The good-old-days are gone and gone with them are the difficult times of programming complexities with limited connectivity. What I recall as being part of the good-old-days had little to do with technology and more to do with much of the social activities (loved the 1980s!) and as much as I muse about what doesn’t exist any longer there’s no escaping the leaps that have been made in productivity. The choice of platforms remains rich and the opportunities to innovate almost limitless and so, having NonStop in the picture, an integral part of HP and continuing to contribute. Even as I wish the folks at VMS software well, I no longer harbor wishes for NonStop to follow suit and look forward to better-new-days ahead!
Comments
I also worked for S.E.L. (Systems Engineering Laboratories) bought by Gould Electronics and then morphed into Encore Computers, I believe. And does anyone remember Microdata Computers-a very nice development box?
You sum up my feelings very well. As you I have been aroudn Tandem since the '80s and loved the social side of it in addition to having The best systems. I surely for one did long wish for Tandem to break free from Compaq, and only felt some hope at the merger with HP. Finally back to a real computer company. However years have passed and NonStop has not really had a chanse to shine.

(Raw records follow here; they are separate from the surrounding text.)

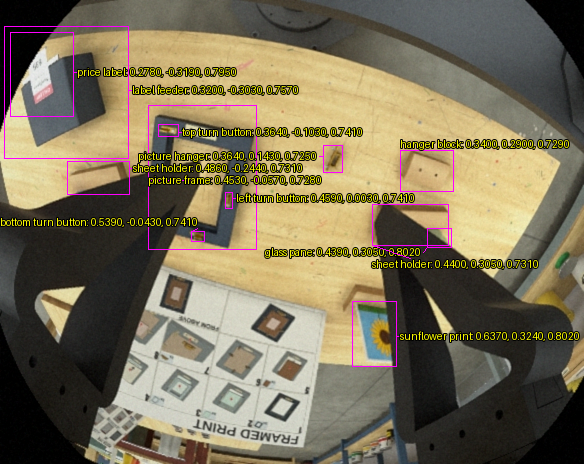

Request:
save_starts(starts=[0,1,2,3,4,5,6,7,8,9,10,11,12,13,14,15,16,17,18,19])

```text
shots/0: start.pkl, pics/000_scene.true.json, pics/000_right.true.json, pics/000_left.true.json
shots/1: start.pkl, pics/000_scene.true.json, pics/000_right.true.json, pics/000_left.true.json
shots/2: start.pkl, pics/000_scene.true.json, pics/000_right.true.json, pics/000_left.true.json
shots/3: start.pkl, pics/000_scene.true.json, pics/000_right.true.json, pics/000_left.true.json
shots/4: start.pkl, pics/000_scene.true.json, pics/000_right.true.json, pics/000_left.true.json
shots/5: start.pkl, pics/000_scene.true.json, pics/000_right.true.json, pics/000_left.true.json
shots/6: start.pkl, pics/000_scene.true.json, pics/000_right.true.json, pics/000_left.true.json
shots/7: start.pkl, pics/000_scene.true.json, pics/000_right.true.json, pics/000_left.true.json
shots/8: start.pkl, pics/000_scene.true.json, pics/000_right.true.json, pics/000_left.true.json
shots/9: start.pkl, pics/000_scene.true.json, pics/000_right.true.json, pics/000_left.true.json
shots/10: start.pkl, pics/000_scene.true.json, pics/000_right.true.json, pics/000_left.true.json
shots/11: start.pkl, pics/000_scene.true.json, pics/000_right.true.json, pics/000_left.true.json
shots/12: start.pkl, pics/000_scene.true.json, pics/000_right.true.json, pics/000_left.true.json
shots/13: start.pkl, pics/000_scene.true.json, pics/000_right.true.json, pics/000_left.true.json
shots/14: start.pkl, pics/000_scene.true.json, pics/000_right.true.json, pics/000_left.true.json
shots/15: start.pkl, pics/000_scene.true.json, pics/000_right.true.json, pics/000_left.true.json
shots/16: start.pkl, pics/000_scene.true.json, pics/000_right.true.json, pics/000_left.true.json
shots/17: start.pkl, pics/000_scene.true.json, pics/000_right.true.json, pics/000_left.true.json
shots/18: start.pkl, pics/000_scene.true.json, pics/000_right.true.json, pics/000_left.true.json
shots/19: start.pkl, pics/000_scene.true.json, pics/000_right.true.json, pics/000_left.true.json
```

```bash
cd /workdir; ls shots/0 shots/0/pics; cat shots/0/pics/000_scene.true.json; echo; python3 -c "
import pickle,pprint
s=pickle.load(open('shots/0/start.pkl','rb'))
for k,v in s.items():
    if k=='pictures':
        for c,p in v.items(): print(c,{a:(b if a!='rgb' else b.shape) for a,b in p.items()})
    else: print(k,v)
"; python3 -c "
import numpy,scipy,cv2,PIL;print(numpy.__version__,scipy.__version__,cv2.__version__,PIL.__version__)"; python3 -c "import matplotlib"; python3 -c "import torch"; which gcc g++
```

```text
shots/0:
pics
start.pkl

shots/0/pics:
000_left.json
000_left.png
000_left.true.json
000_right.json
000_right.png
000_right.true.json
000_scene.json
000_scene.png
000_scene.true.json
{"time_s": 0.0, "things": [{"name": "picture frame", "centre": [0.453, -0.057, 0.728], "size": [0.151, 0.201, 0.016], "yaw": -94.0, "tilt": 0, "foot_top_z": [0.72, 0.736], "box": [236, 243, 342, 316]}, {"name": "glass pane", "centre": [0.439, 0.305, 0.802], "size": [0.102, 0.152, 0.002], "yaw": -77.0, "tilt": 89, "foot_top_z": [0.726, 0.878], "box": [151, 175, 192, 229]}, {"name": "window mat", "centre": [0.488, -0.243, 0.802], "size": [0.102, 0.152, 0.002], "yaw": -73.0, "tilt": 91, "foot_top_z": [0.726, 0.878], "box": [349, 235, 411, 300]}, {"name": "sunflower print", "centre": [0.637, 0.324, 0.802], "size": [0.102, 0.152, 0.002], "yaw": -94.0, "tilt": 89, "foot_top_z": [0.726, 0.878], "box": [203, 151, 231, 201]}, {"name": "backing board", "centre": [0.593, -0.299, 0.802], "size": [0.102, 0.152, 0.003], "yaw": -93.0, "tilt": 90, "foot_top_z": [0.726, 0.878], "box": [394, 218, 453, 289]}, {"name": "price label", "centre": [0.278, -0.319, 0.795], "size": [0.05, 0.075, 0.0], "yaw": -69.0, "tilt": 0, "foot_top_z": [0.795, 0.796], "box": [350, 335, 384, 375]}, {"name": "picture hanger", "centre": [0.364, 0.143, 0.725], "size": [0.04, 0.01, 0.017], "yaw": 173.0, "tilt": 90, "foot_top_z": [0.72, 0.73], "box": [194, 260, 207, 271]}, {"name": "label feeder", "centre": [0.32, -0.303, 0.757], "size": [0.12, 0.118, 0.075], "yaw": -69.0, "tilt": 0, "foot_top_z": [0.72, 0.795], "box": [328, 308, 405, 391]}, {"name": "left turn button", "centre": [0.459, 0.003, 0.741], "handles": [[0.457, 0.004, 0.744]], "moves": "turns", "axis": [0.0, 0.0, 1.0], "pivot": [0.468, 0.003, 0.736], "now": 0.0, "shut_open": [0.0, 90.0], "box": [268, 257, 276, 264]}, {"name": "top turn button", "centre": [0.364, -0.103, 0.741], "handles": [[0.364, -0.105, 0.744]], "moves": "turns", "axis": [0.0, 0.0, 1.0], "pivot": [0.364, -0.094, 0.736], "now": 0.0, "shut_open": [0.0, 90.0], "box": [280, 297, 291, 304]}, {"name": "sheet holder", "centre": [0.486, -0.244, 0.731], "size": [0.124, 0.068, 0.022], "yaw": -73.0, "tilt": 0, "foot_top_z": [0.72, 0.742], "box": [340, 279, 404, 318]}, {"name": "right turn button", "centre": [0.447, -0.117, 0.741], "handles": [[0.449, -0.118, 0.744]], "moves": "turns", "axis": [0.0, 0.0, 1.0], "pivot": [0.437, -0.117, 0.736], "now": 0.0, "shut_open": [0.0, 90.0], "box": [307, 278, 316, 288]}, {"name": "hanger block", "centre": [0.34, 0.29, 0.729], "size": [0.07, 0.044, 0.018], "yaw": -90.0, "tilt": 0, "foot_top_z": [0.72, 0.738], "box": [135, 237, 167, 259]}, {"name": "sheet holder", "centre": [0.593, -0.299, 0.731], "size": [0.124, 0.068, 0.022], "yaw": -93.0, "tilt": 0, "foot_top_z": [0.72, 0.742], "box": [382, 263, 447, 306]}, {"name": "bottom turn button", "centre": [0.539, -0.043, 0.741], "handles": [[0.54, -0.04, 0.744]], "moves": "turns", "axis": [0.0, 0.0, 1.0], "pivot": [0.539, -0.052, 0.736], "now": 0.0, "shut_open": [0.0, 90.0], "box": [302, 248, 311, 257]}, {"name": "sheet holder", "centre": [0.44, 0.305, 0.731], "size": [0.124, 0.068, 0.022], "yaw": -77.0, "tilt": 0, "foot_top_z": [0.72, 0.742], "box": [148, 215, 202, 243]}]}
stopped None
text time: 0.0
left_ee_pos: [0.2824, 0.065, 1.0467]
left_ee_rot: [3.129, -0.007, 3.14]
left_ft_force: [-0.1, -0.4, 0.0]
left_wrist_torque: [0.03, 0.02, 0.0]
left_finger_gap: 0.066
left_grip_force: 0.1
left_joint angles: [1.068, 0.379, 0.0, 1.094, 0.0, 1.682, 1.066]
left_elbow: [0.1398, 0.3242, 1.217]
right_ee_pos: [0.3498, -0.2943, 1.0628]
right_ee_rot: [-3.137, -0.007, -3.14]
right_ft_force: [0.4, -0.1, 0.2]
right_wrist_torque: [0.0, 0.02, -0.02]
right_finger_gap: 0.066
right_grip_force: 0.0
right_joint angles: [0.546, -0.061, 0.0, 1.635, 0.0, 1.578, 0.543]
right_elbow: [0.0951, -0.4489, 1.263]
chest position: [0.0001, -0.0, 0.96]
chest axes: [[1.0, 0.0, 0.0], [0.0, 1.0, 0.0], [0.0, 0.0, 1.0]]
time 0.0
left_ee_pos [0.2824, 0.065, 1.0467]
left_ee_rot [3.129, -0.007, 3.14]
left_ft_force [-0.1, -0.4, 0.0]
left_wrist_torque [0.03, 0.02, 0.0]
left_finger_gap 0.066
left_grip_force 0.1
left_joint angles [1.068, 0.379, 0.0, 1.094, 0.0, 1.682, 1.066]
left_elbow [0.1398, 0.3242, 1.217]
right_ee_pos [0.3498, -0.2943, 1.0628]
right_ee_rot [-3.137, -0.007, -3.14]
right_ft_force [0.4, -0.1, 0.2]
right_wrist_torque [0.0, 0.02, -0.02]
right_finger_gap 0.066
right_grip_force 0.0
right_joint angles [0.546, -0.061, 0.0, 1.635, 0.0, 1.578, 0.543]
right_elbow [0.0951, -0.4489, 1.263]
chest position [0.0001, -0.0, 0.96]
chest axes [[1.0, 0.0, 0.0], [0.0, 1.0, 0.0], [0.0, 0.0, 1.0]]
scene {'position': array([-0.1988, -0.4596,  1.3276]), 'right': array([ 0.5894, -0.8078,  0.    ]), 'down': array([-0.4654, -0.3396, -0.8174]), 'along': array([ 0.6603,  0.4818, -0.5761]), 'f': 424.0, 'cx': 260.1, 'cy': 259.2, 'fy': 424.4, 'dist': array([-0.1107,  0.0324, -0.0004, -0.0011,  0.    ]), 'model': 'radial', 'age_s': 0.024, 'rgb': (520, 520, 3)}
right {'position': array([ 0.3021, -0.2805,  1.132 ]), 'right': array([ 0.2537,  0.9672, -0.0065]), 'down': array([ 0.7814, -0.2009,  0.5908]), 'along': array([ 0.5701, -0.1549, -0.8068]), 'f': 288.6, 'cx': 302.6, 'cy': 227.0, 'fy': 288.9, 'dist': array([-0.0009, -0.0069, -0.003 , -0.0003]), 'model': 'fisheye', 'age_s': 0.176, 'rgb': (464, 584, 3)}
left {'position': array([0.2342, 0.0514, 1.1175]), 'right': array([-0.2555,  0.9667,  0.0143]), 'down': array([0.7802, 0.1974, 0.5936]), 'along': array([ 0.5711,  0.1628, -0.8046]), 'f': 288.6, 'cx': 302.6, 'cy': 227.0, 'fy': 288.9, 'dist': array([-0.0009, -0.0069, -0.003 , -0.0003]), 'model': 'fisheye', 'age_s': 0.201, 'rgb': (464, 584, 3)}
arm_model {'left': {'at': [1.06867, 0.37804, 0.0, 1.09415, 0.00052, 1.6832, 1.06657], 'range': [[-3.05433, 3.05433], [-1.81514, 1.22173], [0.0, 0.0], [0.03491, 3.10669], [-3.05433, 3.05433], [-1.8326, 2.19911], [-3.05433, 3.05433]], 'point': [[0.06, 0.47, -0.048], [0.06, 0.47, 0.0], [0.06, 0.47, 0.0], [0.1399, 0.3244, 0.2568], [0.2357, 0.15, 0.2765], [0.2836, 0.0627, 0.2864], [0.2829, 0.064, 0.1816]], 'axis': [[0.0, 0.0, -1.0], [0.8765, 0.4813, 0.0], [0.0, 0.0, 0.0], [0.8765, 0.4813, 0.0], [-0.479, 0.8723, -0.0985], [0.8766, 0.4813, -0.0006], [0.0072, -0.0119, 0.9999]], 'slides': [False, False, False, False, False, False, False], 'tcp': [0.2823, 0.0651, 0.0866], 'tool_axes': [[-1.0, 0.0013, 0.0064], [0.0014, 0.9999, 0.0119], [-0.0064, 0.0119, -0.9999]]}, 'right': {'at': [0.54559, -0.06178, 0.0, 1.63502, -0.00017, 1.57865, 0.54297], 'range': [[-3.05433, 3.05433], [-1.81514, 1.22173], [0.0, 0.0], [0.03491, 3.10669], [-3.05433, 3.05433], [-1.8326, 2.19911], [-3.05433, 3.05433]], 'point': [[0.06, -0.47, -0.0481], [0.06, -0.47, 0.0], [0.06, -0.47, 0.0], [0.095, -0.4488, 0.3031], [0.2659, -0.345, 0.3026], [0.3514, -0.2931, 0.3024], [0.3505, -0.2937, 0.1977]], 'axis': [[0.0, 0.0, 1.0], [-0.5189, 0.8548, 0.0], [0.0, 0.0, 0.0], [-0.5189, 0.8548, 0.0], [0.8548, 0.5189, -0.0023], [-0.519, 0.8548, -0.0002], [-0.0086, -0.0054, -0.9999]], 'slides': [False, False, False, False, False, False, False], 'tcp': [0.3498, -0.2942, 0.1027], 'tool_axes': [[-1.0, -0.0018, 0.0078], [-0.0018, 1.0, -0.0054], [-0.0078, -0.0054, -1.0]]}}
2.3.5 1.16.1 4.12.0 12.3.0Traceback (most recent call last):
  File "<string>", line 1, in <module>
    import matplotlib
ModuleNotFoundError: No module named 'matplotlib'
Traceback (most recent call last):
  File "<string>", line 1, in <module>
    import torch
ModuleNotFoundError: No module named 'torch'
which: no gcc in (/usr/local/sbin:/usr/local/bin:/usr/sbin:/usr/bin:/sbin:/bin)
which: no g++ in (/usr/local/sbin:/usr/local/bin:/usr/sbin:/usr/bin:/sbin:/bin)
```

As you I totally agree, at this point in time and also for several years there really wasn't a good idea to spin Tandem off on its own.
I guess, or shall I say I feel that those days are gone, the happy, lets pull together and all speaking the same value is long gone, but HP has really come a long way and the spirit is good. Nonstop will survive a while longer but not as we have hoped. However that is not HP or NonStops fault, more the evolution of technology and what the world needs of computer solutions.
I am really looking forward to see how NonStop on x86 will take the marked and it if will make Nonstop more common or not. Will those who never considered NonStop buy?
For everything else, life can be good even if the old days are long gone. You sum it up well.
Those First Friday vids on youtube are uploaded by me! If others have more, please upload!